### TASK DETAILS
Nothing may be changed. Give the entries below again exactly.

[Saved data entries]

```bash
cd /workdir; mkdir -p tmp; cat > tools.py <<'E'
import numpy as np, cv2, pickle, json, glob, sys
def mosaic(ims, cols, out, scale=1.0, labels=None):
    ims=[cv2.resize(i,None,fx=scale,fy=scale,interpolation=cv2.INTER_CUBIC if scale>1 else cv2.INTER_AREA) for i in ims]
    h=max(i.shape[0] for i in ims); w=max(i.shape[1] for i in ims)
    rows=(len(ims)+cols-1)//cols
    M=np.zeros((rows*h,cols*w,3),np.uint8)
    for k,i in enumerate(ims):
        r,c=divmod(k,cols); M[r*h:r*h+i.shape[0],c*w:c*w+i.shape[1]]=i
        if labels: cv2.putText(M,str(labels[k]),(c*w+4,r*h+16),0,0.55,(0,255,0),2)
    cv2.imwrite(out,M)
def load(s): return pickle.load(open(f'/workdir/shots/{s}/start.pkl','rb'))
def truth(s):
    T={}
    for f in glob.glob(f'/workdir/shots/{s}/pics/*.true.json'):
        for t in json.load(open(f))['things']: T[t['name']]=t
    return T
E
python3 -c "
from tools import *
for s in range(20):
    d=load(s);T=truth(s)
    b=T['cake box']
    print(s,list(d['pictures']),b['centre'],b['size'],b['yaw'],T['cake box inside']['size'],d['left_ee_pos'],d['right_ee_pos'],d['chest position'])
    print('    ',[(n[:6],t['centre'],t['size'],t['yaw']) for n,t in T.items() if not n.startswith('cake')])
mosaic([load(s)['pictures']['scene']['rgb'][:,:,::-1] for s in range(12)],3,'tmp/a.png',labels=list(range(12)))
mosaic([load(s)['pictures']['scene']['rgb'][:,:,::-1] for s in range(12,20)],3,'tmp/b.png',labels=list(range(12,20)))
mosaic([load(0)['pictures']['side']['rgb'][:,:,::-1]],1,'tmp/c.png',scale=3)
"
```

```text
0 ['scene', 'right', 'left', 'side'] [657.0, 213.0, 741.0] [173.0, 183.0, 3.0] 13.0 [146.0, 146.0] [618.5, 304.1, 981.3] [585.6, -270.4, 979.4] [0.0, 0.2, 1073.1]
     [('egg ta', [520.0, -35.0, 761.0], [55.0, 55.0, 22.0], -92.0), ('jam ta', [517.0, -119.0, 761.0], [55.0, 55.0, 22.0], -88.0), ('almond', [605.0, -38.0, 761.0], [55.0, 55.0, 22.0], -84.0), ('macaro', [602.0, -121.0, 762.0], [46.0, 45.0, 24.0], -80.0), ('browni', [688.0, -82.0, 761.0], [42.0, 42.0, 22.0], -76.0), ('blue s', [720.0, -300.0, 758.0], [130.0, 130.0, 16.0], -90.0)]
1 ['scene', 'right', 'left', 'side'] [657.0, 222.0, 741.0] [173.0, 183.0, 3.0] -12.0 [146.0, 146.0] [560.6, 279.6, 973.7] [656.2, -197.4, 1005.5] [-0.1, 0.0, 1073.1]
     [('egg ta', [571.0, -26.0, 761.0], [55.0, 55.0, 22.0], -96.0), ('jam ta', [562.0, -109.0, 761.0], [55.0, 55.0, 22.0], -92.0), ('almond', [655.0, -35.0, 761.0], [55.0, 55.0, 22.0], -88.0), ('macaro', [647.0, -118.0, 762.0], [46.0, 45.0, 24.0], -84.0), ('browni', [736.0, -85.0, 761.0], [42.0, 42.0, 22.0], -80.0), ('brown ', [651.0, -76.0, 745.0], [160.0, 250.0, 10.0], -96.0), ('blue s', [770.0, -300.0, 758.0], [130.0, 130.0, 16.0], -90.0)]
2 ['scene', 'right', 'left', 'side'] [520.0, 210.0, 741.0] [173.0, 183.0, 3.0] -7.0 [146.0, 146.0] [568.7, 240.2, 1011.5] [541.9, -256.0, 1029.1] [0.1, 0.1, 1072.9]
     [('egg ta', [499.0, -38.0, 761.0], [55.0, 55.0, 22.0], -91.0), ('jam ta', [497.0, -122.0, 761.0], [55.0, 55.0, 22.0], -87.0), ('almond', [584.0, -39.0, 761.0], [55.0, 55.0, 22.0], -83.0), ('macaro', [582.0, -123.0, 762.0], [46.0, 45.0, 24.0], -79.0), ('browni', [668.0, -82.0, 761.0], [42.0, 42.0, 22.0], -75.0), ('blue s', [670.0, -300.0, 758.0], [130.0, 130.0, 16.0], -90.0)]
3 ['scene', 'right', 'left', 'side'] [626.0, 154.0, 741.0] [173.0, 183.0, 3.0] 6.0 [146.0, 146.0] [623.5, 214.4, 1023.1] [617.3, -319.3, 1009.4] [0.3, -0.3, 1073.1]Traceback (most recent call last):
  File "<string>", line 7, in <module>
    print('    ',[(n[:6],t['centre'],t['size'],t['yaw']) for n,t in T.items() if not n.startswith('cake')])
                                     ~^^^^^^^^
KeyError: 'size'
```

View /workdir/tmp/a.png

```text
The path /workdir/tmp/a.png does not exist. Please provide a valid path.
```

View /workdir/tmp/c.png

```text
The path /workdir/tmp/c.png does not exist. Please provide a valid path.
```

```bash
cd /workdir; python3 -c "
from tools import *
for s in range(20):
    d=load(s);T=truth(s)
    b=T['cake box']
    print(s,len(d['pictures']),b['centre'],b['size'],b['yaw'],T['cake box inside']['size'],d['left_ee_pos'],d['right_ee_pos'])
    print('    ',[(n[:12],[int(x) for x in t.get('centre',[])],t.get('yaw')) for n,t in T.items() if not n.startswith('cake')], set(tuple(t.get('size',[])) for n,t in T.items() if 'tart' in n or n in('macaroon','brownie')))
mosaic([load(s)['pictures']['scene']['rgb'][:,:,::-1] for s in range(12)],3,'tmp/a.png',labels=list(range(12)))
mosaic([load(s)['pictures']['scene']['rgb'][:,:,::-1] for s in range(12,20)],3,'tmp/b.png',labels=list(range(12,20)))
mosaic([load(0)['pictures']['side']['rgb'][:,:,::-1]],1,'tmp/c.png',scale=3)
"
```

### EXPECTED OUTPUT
```bash
cd /workdir; mkdir -p tmp; cat > tools.py <<'E'
import numpy as np, cv2, pickle, json, glob, sys
def mosaic(ims, cols, out, scale=1.0, labels=None):
    ims=[cv2.resize(i,None,fx=scale,fy=scale,interpolation=cv2.INTER_CUBIC if scale>1 else cv2.INTER_AREA) for i in ims]
    h=max(i.shape[0] for i in ims); w=max(i.shape[1] for i in ims)
    rows=(len(ims)+cols-1)//cols
    M=np.zeros((rows*h,cols*w,3),np.uint8)
    for k,i in enumerate(ims):
        r,c=divmod(k,cols); M[r*h:r*h+i.shape[0],c*w:c*w+i.shape[1]]=i
        if labels: cv2.putText(M,str(labels[k]),(c*w+4,r*h+16),0,0.55,(0,255,0),2)
    cv2.imwrite(out,M)
def load(s): return pickle.load(open(f'/workdir/shots/{s}/start.pkl','rb'))
def truth(s):
    T={}
    for f in glob.glob(f'/workdir/shots/{s}/pics/*.true.json'):
        for t in json.load(open(f))['things']: T[t['name']]=t
    return T
E
python3 -c "
from tools import *
for s in range(20):
    d=load(s);T=truth(s)
    b=T['cake box']
    print(s,list(d['pictures']),b['centre'],b['size'],b['yaw'],T['cake box inside']['size'],d['left_ee_pos'],d['right_ee_pos'],d['chest position'])
    print('    ',[(n[:6],t['centre'],t['size'],t['yaw']) for n,t in T.items() if not n.startswith('cake')])
mosaic([load(s)['pictures']['scene']['rgb'][:,:,::-1] for s in range(12)],3,'tmp/a.png',labels=list(range(12)))
mosaic([load(s)['pictures']['scene']['rgb'][:,:,::-1] for s in range(12,20)],3,'tmp/b.png',labels=list(range(12,20)))
mosaic([load(0)['pictures']['side']['rgb'][:,:,::-1]],1,'tmp/c.png',scale=3)
"
```

```text
0 ['scene', 'right', 'left', 'side'] [657.0, 213.0, 741.0] [173.0, 183.0, 3.0] 13.0 [146.0, 146.0] [618.5, 304.1, 981.3] [585.6, -270.4, 979.4] [0.0, 0.2, 1073.1]
     [('egg ta', [520.0, -35.0, 761.0], [55.0, 55.0, 22.0], -92.0), ('jam ta', [517.0, -119.0, 761.0], [55.0, 55.0, 22.0], -88.0), ('almond', [605.0, -38.0, 761.0], [55.0, 55.0, 22.0], -84.0), ('macaro', [602.0, -121.0, 762.0], [46.0, 45.0, 24.0], -80.0), ('browni', [688.0, -82.0, 761.0], [42.0, 42.0, 22.0], -76.0), ('blue s', [720.0, -300.0, 758.0], [130.0, 130.0, 16.0], -90.0)]
1 ['scene', 'right', 'left', 'side'] [657.0, 222.0, 741.0] [173.0, 183.0, 3.0] -12.0 [146.0, 146.0] [560.6, 279.6, 973.7] [656.2, -197.4, 1005.5] [-0.1, 0.0, 1073.1]
     [('egg ta', [571.0, -26.0, 761.0], [55.0, 55.0, 22.0], -96.0), ('jam ta', [562.0, -109.0, 761.0], [55.0, 55.0, 22.0], -92.0), ('almond', [655.0, -35.0, 761.0], [55.0, 55.0, 22.0], -88.0), ('macaro', [647.0, -118.0, 762.0], [46.0, 45.0, 24.0], -84.0), ('browni', [736.0, -85.0, 761.0], [42.0, 42.0, 22.0], -80.0), ('brown ', [651.0, -76.0, 745.0], [160.0, 250.0, 10.0], -96.0), ('blue s', [770.0, -300.0, 758.0], [130.0, 130.0, 16.0], -90.0)]
2 ['scene', 'right', 'left', 'side'] [520.0, 210.0, 741.0] [173.0, 183.0, 3.0] -7.0 [146.0, 146.0] [568.7, 240.2, 1011.5] [541.9, -256.0, 1029.1] [0.1, 0.1, 1072.9]
     [('egg ta', [499.0, -38.0, 761.0], [55.0, 55.0, 22.0], -91.0), ('jam ta', [497.0, -122.0, 761.0], [55.0, 55.0, 22.0], -87.0), ('almond', [584.0, -39.0, 761.0], [55.0, 55.0, 22.0], -83.0), ('macaro', [582.0, -123.0, 762.0], [46.0, 45.0, 24.0], -79.0), ('browni', [668.0, -82.0, 761.0], [42.0, 42.0, 22.0], -75.0), ('blue s', [670.0, -300.0, 758.0], [130.0, 130.0, 16.0], -90.0)]
3 ['scene', 'right', 'left', 'side'] [626.0, 154.0, 741.0] [173.0, 183.0, 3.0] 6.0 [146.0, 146.0] [623.5, 214.4, 1023.1] [617.3, -319.3, 1009.4] [0.3, -0.3, 1073.1]Traceback (most recent call last):
  File "<string>", line 7, in <module>
    print('    ',[(n[:6],t['centre'],t['size'],t['yaw']) for n,t in T.items() if not n.startswith('cake')])
                                     ~^^^^^^^^
KeyError: 'size'
```

View /workdir/tmp/a.png

```text
The path /workdir/tmp/a.png does not exist. Please provide a valid path.
```

View /workdir/tmp/c.png

```text
The path /workdir/tmp/c.png does not exist. Please provide a valid path.
```

```bash
cd /workdir; python3 -c "
from tools import *
for s in range(20):
    d=load(s);T=truth(s)
    b=T['cake box']
    print(s,len(d['pictures']),b['centre'],b['size'],b['yaw'],T['cake box inside']['size'],d['left_ee_pos'],d['right_ee_pos'])
    print('    ',[(n[:12],[int(x) for x in t.get('centre',[])],t.get('yaw')) for n,t in T.items() if not n.startswith('cake')], set(tuple(t.get('size',[])) for n,t in T.items() if 'tart' in n or n in('macaroon','brownie')))
mosaic([load(s)['pictures']['scene']['rgb'][:,:,::-1] for s in range(12)],3,'tmp/a.png',labels=list(range(12)))
mosaic([load(s)['pictures']['scene']['rgb'][:,:,::-1] for s in range(12,20)],3,'tmp/b.png',labels=list(range(12,20)))
mosaic([load(0)['pictures']['side']['rgb'][:,:,::-1]],1,'tmp/c.png',scale=3)
"
```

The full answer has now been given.